Your Body Knows What’s Good for You

Like most people, I have two desires—to satisfy my food cravings and to live a healthy, long life.

When I was a teenager, I was skinny, so I didn’t worry about getting fat—I just fed my body what it craved. Every weekday before I left the Orange Daily News to deliver my newspapers, I would walk next door to the jewelers and put a dime in his pop machine to buy my bottle of Coke. Then, biking to my paper route, I would stop at the gas station and buy a Heath candy bar. Another time I bought a quarter pound of fudge, took a chaste bite, and then ate the whooole thing in ten minutes. [Stupid, but it was totally worth it].

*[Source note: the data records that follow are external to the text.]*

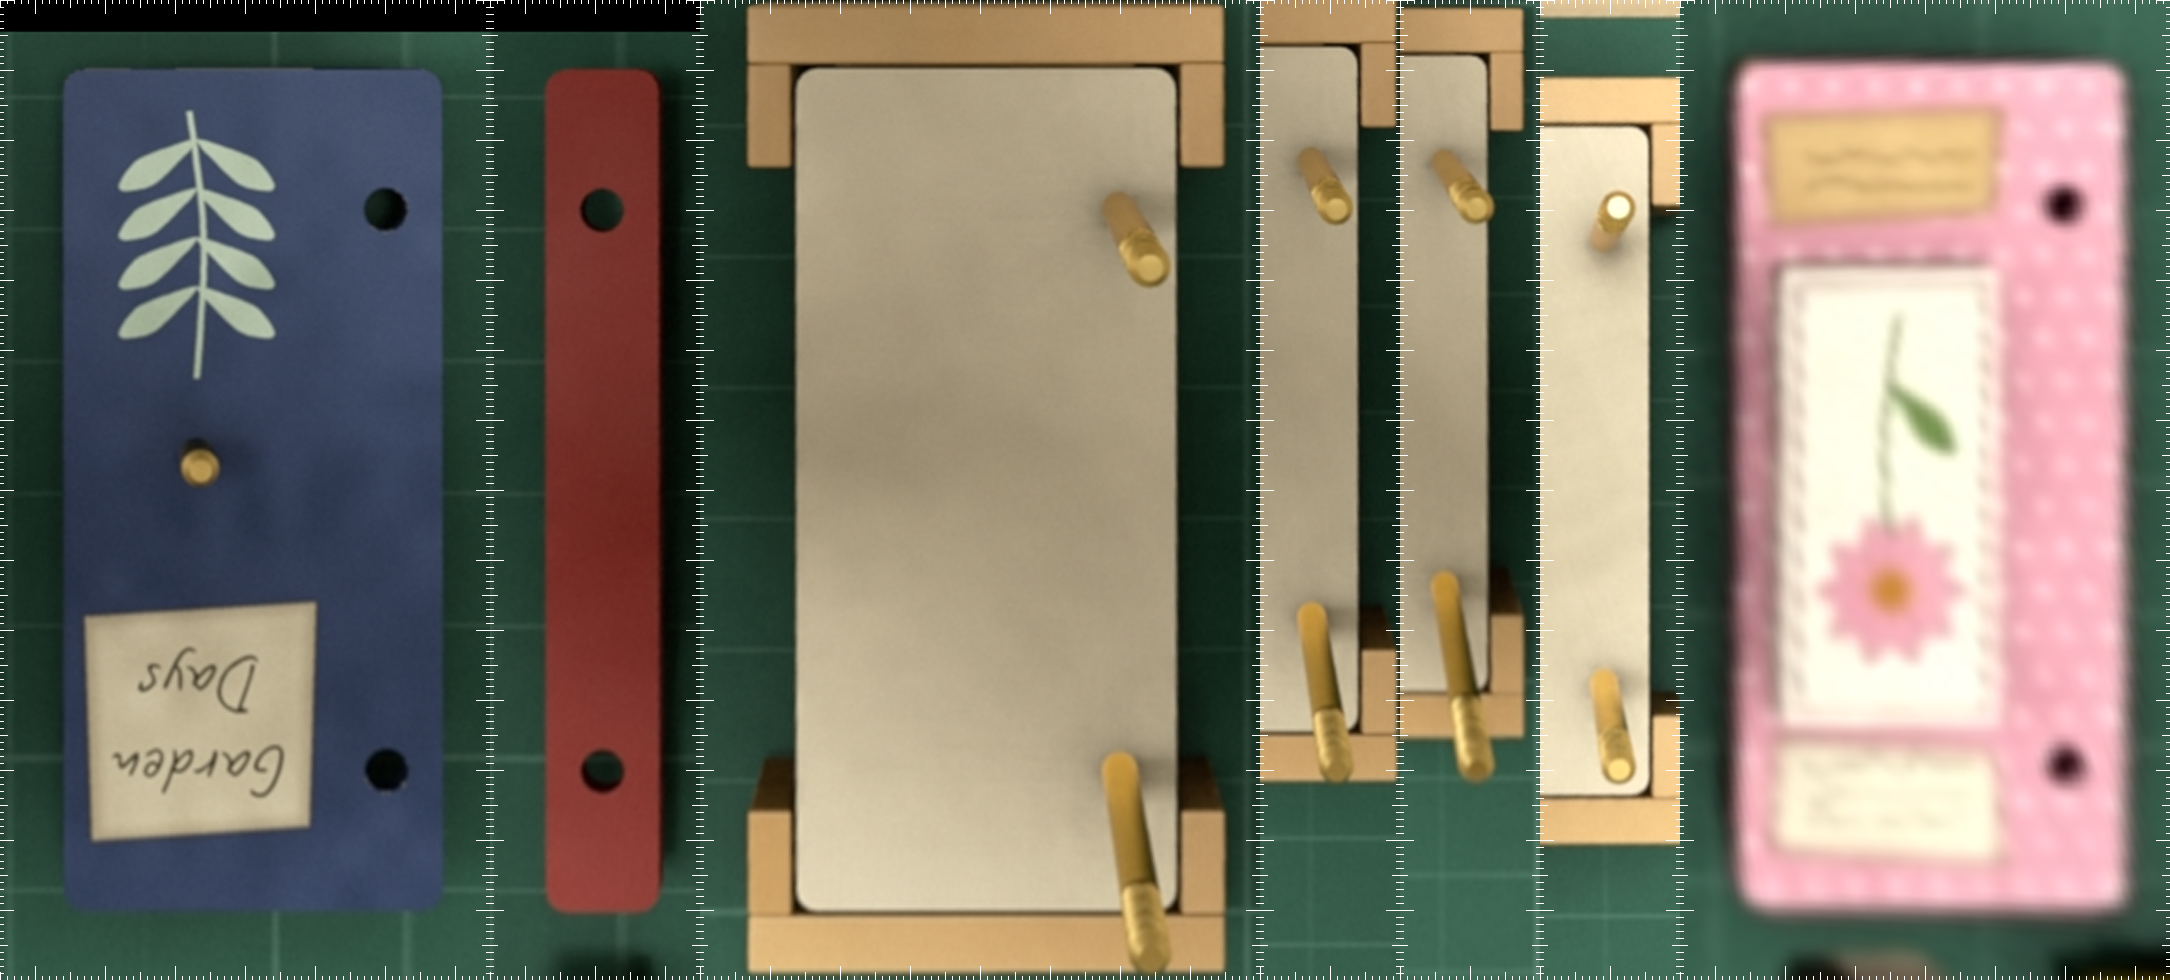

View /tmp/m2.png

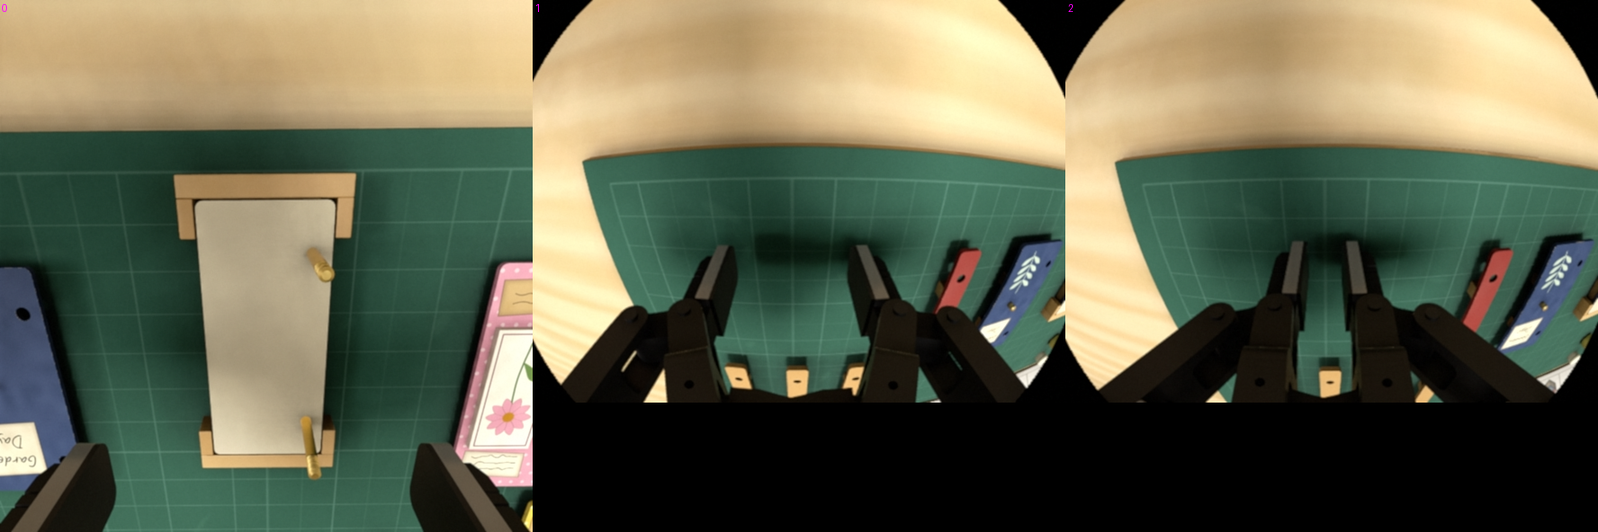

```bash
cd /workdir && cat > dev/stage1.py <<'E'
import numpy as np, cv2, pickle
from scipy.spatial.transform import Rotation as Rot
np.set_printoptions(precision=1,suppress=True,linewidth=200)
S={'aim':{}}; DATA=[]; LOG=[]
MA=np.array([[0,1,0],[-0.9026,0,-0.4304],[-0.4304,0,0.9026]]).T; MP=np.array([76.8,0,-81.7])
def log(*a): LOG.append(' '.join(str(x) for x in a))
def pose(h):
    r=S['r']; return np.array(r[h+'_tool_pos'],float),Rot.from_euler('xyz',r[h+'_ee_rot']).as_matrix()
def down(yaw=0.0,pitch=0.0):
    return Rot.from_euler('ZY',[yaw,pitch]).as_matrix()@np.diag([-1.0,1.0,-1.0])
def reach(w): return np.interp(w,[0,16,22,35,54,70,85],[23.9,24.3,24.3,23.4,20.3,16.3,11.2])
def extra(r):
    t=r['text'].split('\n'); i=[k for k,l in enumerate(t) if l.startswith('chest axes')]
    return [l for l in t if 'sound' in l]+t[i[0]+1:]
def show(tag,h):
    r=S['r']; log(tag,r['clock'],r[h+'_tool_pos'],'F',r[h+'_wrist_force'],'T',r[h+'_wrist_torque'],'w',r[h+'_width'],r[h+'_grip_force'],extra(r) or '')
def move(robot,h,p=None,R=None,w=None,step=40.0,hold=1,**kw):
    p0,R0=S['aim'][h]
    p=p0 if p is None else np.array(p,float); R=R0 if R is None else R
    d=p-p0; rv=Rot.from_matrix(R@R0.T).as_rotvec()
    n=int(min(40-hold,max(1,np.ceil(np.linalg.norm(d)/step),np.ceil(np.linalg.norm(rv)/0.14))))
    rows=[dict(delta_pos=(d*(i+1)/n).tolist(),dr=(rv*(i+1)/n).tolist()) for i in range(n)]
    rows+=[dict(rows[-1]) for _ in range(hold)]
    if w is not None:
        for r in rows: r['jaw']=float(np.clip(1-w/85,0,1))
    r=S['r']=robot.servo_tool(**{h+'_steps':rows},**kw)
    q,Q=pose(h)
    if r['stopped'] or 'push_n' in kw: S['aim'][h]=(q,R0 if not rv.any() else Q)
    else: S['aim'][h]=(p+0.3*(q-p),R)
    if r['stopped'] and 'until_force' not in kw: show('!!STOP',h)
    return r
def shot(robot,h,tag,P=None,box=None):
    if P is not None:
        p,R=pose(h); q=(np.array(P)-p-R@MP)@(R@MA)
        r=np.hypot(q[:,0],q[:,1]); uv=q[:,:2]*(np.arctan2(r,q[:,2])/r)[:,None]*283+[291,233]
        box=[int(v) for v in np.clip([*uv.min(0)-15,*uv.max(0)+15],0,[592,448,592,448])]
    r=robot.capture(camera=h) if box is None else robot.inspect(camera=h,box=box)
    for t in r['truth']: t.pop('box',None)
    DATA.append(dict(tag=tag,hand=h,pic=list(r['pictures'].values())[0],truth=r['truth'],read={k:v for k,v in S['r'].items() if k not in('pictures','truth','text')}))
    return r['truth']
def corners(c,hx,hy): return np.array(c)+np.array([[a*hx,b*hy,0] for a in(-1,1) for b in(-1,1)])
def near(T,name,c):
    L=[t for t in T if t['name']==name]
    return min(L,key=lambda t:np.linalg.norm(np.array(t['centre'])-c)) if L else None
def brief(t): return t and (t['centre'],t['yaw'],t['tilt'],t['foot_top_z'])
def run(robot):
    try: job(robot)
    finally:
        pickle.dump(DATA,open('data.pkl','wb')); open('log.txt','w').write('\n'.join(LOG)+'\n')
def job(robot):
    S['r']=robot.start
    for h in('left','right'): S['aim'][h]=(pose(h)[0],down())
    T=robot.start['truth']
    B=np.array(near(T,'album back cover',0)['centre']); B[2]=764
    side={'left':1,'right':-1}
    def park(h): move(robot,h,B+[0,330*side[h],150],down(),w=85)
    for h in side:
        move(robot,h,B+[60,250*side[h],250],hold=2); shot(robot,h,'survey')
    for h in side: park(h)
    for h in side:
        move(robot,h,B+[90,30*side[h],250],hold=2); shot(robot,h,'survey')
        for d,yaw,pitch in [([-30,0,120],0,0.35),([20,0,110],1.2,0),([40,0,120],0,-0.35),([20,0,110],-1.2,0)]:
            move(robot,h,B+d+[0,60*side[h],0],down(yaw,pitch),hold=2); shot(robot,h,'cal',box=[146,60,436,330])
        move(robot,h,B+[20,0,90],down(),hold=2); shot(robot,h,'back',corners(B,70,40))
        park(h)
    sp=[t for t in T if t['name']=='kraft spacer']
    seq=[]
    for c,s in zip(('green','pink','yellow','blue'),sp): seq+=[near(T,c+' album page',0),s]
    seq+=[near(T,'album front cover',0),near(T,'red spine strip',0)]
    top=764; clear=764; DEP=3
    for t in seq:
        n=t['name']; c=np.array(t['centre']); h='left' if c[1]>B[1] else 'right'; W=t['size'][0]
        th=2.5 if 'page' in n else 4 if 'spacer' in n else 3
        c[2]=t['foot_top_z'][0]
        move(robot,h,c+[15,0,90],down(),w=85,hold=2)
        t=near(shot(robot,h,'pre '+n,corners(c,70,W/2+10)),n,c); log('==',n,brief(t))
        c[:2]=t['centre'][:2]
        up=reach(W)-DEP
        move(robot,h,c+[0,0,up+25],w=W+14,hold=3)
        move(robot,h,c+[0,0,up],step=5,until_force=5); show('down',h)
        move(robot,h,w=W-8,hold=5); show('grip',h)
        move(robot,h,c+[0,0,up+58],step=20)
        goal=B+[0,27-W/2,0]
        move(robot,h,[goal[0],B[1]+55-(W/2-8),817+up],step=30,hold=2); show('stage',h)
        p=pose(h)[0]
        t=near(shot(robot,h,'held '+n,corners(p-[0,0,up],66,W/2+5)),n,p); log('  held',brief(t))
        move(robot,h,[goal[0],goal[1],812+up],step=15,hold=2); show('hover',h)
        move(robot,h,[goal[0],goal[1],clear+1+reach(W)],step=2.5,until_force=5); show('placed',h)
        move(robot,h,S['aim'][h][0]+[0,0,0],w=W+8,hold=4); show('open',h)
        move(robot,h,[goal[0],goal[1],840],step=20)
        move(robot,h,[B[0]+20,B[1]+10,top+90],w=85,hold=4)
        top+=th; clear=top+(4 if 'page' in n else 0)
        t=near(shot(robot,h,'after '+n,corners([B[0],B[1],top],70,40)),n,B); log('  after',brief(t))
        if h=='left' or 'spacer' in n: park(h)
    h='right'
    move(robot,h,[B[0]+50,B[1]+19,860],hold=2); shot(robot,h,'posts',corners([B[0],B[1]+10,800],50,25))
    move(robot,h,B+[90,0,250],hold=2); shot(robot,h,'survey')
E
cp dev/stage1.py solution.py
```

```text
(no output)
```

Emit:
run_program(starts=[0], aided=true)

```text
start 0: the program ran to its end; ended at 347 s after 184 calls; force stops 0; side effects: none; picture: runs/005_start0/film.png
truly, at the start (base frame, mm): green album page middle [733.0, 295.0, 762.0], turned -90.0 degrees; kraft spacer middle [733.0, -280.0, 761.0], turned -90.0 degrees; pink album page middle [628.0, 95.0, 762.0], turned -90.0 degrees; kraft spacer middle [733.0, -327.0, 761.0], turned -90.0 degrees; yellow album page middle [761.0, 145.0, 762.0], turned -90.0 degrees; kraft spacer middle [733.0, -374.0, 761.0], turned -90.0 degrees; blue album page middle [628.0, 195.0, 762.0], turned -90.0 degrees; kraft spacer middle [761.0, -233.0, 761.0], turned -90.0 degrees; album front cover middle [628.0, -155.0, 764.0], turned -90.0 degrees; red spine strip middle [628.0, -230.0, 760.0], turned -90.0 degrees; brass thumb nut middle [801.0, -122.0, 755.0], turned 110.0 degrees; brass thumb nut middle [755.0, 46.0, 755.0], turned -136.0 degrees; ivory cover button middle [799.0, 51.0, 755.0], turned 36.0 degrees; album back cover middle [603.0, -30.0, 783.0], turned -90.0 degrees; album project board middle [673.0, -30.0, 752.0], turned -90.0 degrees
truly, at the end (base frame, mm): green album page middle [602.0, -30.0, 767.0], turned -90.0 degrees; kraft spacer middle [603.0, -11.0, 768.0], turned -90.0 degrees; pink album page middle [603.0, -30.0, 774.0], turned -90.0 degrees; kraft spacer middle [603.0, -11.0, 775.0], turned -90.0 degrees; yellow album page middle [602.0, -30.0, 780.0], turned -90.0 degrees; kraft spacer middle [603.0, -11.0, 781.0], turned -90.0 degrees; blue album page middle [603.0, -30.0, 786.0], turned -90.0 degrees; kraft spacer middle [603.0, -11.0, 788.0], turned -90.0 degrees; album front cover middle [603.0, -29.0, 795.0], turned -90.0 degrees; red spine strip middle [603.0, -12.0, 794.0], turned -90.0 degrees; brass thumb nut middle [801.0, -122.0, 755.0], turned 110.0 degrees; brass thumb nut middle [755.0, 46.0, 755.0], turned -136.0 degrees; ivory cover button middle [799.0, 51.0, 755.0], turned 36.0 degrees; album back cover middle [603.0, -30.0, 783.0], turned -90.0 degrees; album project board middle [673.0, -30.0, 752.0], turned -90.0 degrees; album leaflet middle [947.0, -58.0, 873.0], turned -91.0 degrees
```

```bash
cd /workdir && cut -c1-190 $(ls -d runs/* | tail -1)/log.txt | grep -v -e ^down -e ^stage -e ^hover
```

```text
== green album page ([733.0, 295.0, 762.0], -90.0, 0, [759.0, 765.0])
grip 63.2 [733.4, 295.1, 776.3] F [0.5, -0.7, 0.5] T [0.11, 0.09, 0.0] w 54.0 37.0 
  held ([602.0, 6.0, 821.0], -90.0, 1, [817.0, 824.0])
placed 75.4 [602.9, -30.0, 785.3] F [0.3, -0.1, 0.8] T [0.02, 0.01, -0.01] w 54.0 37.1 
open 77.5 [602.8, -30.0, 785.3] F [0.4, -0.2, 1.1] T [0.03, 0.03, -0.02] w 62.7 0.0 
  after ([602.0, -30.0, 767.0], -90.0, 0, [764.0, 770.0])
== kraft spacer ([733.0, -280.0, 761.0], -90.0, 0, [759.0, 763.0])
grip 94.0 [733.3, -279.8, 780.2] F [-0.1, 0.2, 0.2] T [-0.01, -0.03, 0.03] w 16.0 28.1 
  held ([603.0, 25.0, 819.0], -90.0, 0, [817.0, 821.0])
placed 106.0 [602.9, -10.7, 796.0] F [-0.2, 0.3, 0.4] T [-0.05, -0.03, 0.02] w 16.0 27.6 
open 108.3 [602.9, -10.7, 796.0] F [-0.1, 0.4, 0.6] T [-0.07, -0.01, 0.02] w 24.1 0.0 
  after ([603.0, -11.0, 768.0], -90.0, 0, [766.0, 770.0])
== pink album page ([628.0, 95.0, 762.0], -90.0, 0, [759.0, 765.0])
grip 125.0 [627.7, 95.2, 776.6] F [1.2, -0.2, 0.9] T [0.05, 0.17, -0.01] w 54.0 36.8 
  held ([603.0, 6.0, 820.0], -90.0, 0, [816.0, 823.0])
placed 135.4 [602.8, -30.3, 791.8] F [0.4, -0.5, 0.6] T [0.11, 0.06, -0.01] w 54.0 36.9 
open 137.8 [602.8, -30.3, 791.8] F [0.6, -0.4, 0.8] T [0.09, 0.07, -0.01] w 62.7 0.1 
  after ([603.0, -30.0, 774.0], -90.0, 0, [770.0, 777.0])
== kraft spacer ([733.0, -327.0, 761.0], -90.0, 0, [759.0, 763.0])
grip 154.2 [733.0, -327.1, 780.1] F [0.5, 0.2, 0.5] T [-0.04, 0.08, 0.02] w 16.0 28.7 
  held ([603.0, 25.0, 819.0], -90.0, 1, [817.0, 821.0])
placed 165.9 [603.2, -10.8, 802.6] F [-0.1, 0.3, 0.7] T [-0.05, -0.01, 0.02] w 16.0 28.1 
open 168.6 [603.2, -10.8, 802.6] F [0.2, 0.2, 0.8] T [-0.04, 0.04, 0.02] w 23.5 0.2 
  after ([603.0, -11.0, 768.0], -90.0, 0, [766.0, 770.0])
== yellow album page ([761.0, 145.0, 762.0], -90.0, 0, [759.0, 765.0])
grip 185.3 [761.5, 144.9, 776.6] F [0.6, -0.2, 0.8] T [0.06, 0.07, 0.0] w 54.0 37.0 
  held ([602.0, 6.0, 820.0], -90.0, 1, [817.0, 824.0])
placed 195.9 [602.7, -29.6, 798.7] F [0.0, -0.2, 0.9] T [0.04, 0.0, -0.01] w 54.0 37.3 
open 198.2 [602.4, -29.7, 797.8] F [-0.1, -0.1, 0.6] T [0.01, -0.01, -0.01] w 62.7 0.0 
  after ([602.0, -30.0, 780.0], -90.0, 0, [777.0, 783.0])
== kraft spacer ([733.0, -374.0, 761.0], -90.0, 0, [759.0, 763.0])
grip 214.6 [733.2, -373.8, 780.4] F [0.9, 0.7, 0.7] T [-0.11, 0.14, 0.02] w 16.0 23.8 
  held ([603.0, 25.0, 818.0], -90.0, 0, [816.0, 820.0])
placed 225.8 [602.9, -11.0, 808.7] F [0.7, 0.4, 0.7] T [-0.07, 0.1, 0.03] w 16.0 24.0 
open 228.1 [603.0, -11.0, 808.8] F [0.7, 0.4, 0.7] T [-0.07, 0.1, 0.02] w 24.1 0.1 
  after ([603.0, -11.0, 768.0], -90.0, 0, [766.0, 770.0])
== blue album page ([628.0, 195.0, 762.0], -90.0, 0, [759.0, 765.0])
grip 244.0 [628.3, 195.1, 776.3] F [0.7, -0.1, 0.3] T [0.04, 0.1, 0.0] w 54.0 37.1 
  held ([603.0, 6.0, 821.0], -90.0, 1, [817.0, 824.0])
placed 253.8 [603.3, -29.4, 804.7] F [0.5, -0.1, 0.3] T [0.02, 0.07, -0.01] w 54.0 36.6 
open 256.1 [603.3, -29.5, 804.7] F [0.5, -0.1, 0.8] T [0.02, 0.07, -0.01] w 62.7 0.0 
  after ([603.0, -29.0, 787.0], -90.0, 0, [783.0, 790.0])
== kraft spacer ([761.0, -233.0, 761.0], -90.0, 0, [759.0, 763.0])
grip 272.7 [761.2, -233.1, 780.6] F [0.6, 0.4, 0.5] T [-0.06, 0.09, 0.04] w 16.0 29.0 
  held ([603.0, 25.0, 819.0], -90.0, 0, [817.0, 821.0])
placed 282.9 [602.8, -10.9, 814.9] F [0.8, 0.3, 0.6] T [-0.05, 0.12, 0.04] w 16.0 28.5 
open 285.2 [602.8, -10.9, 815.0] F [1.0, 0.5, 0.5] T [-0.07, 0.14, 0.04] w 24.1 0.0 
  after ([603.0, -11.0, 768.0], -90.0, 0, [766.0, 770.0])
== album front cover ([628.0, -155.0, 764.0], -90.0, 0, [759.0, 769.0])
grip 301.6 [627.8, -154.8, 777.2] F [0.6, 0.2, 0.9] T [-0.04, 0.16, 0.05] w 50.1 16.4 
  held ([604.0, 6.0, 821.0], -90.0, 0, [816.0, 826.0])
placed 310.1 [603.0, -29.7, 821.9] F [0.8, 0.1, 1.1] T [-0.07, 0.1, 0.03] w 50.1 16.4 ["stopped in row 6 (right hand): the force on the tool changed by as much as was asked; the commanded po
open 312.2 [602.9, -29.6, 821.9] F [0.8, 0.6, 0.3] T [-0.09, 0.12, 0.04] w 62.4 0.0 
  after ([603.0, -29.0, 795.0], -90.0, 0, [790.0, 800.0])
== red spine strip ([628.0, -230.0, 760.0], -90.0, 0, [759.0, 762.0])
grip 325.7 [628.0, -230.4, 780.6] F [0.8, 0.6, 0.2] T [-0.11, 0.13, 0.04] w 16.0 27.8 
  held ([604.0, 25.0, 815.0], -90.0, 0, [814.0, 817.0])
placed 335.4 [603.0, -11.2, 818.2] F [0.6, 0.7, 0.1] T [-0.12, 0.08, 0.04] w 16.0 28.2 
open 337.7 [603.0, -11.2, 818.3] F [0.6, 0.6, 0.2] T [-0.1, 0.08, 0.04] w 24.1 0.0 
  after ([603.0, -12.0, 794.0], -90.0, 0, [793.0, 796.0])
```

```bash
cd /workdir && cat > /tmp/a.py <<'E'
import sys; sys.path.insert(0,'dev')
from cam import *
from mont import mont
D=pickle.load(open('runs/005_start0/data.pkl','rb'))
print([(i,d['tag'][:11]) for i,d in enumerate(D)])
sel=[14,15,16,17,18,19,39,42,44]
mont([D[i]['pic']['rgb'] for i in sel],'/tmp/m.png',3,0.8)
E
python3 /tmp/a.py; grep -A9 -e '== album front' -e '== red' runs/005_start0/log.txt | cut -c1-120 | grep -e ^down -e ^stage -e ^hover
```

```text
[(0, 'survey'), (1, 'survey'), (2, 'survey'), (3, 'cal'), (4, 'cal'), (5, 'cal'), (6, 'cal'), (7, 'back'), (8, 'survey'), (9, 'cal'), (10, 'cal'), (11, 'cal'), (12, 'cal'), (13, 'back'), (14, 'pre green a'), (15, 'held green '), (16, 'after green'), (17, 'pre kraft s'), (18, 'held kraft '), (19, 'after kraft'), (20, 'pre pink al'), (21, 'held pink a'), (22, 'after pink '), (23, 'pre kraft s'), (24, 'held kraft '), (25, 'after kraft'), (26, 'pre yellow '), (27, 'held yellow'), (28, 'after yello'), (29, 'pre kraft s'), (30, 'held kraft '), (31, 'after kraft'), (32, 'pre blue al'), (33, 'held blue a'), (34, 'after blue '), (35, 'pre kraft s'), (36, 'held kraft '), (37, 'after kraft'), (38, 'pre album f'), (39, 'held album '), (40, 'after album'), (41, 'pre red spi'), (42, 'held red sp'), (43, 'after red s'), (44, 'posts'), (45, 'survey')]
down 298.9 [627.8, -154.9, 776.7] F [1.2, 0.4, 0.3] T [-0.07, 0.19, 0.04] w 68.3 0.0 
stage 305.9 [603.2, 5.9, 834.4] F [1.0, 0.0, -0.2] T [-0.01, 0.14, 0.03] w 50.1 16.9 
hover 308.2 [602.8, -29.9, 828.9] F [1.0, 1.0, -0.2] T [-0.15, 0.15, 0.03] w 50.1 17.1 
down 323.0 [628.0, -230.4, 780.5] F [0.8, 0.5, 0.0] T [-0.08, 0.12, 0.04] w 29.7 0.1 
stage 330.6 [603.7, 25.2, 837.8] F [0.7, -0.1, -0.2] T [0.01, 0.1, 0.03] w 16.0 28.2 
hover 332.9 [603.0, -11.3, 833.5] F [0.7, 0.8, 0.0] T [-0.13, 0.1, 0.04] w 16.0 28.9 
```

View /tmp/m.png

Even today, I favor the ice cream and chocolate food groups over leafy vegetables, carrots, or peas. My wife, the voice of reason, fights a long-term battle against my cravings. She cooks wonderful, healthy meals, but I still major on desserts. She says, “I give up! Eat what you want. But don’t expect me to take care of you when you get sick.” (Empty threat.) She’s already picked out my tombstone epitaph—“I tried to tell him, but he wouldn’t listen.”

Despite all I’ve learned about nutrition, despite the scientific evidence, despite my wife’s rational suggestions, I still eat junk food.

There’s a reason I eat this way—I’m an expert at self-deception (SD). I tell myself: “I eat better than my friends,” “I’ll eat better next week,” “I know a guy who ate junk food and lived into his 90s,” or, “Just this one time; I’ll take just one piece.”

Do I believe these lies? Well, it’s complicated. The best explanation is that I believe the lie now. (Why spoil a great experience!) And just after eating, I can repent and believe the voice of reason. This allows me to enjoy my junk food and still preserve my self-respect—to see myself as a rational, disciplined person who will make good (future) decisions. But of course, that’s a lie also, and my fake resolve doesn’t motivate me to change my behavior.

Why do we do this? SD is always motivatedyou have reasons to deceive yourself. You self-deceive because you want something. What you want is to have your cake and eat it too, so you act on one conviction that contradicts a more important conviction. You want to satisfy an immediate desire or give yourself permission to violate a moral code.

SD works because of our compartmentalized brains. Each of us has a “reptile” brain (hippocampus)—older, simpler, and associated with instinctual behavior, such as “fight” or “flight.” In addition we have a new brain (“neocortex”) that is rational and deliberating, the part of our brain that says, “Wait a minute—will this serve your long-term interest?” We can call the hippocampus “Junior,” and the neocortex “Mother.” Junior does what Junior wants to do; Mother does what she plans to do. SD occurs when we let Junior win over Mother.

But why worry about a little innocent SD?

Because it’s not innocent. The stories above show how SD can be dangerous to your health. SD promotes lazy, habitual eating that may lead to addiction. SD represents a divided care for yourself, and works against a healthy, integrated personhood. Most seriously, it tempts you to “self-divinize”— to substitute your own flawed judgment for God’s.

What to do about SD? How combat the voice of Junior and listen to Mother’s voice?

First, I need to continually remind myself to focus on the long term, to remember that I’m constantly investing for the future, and to focus on behaviors that will enhance that future.

Second, it helps if I can find an accountability partner—a brave, faithful friend who will hold me accountable, who will constantly tell me the truth and call me out when I’m self-deceiving.

Third, I can reward myself when I’ve made a good decision. Like Mother used to say, “If you eat your carrots and broccoli you’ll enjoy your dessert more.”

Finally, I can listen more to the voice of the Spirit, that voice that knows me most intimately, cares most deeply about me. I can base my choices, not on my desires of the moment, but rather on God’s highest, best purpose for me. My body thinks it knows what’s good for me, but the Spirit knows even better.